Audi’s Quattro System Eyes To Conquer The Moon
The Quattro name has been associated with Audi cars since the year 1980. The legendary all-wheel drive system has helped the company’s cars perform well in different terrains ranging from racetracks, dirt, gravel, snow and normal streets as well. Now, the all-wheel-drive system is all set to aid a moon rover to travel on the surface of the moon.
The German car maker has become a technical support partner for the Part-Time Scientists team that is competing for Google’s Lunar XPrize. The winner of the XPrize will get a $30 million cash prize for sending a rover to the moon. That’s not it, the robotic rover will also be covering 500 meters while broadcasting a high-definition video feed back to Earth as it goes around the lunar surface. The basic aim for this competition is to give a unique opportunity to scientists and engineers all over the world for developing low cost robotic techniques for exploring space.
The complete operation will be funded privately and Audi will be lending their expertise in using lightweight construction materials along with electric vehicle mobility and piloted driving. Having got the official name as the Audi Lunar Quattro, the rover is made from aluminium along with a solar-charged lithium-ion battery which feeds power to four electric wheel hub motors (Quattro). Navigation will be aided by two front-facing stereoscopic cameras, while a third high-resolution camera will be used to analyse scientific specimens. The theoretical top speed of the vehicle is just 3.6 km/hr.
The Google Lunar XPrize had started off with more than 25 teams competing for the cash prize and is currently in its final round. 15 teams in the competition have come from different countries including Brazil, Canada, Hungary, Italy, Chile, Israel, Japan, Malaysia and the United States.

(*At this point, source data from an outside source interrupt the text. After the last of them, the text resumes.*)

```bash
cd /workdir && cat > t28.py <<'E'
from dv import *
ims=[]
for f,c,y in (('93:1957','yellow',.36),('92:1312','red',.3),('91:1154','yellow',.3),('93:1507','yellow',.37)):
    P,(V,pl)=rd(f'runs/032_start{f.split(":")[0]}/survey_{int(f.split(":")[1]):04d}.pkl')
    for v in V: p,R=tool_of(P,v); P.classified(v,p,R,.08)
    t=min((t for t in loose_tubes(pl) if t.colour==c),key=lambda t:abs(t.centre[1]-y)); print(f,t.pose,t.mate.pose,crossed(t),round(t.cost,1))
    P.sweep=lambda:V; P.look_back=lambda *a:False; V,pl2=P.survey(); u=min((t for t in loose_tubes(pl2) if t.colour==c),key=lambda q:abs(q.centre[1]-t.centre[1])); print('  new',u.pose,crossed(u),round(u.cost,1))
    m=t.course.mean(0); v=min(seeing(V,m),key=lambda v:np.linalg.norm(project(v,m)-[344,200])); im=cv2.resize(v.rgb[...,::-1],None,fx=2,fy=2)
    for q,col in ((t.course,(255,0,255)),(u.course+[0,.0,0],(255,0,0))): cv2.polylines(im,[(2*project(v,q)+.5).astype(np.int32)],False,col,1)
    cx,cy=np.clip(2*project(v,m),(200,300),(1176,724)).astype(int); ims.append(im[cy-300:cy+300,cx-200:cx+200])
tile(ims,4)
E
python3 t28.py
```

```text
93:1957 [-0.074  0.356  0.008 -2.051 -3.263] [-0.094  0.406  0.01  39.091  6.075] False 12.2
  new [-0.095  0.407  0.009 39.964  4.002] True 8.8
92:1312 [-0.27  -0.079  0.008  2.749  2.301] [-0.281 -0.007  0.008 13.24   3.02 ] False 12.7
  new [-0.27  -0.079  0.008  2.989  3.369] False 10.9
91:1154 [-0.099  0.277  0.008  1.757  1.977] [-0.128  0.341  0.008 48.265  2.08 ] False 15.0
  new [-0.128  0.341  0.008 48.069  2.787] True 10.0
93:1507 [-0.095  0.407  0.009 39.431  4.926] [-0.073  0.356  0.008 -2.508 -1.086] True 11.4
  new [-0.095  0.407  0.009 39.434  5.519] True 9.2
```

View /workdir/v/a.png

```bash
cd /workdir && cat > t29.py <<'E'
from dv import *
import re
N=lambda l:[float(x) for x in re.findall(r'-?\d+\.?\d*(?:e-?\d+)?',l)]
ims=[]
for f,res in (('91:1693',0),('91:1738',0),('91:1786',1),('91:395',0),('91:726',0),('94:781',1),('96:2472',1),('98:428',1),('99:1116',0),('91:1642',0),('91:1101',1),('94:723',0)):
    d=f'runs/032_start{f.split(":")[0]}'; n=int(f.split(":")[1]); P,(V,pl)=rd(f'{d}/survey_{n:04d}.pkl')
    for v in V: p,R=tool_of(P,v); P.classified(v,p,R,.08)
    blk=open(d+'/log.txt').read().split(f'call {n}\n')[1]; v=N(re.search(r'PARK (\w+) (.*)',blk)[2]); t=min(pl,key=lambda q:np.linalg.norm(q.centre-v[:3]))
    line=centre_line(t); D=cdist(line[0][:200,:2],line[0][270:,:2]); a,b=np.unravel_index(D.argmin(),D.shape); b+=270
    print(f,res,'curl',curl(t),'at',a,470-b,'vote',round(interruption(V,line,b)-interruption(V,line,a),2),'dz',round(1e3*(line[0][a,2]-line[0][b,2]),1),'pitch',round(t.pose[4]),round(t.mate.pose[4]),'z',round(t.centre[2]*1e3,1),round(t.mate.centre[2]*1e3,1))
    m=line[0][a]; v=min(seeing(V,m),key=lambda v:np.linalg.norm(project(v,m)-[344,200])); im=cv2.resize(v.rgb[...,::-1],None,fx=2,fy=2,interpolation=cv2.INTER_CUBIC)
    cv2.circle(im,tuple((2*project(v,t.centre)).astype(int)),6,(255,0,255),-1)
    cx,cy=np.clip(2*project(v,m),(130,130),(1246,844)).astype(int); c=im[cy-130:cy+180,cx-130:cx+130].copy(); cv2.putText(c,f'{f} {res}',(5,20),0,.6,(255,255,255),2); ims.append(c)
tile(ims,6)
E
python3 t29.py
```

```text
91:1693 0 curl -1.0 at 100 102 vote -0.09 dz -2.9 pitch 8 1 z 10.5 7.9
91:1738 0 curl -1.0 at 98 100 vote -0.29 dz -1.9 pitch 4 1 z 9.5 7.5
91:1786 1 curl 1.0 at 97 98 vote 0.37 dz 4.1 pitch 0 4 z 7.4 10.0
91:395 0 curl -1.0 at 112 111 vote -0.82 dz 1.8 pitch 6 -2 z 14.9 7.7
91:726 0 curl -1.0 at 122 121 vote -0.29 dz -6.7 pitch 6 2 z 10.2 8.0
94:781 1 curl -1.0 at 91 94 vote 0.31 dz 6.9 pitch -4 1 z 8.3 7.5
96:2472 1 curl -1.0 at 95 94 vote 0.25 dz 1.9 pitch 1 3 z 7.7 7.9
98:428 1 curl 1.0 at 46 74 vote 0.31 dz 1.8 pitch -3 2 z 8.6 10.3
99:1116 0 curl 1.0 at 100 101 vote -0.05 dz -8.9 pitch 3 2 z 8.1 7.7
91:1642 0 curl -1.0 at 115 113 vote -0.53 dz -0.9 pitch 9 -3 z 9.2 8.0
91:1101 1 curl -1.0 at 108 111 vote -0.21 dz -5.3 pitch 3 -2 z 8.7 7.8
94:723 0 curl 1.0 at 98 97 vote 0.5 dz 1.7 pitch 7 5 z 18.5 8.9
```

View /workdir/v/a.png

Numerous research institutions and companies such as NVIDIA, Austrian Space Forum (OeWF), Technical University of Berlin and the German Aerospace Center (DLR) are supporting the group in addition to Audi. The lunar rover is planned to launch from Earth in 2017 through the help of a launching rocket and will travel more than 380,000 kilometres to reach the moon, over a period of five days. The landing site is north or the moon’s equator, near to the landing site of the 1972 Apollo 17. The temperature is expected to fluctuate by almost 300 degrees Celsius.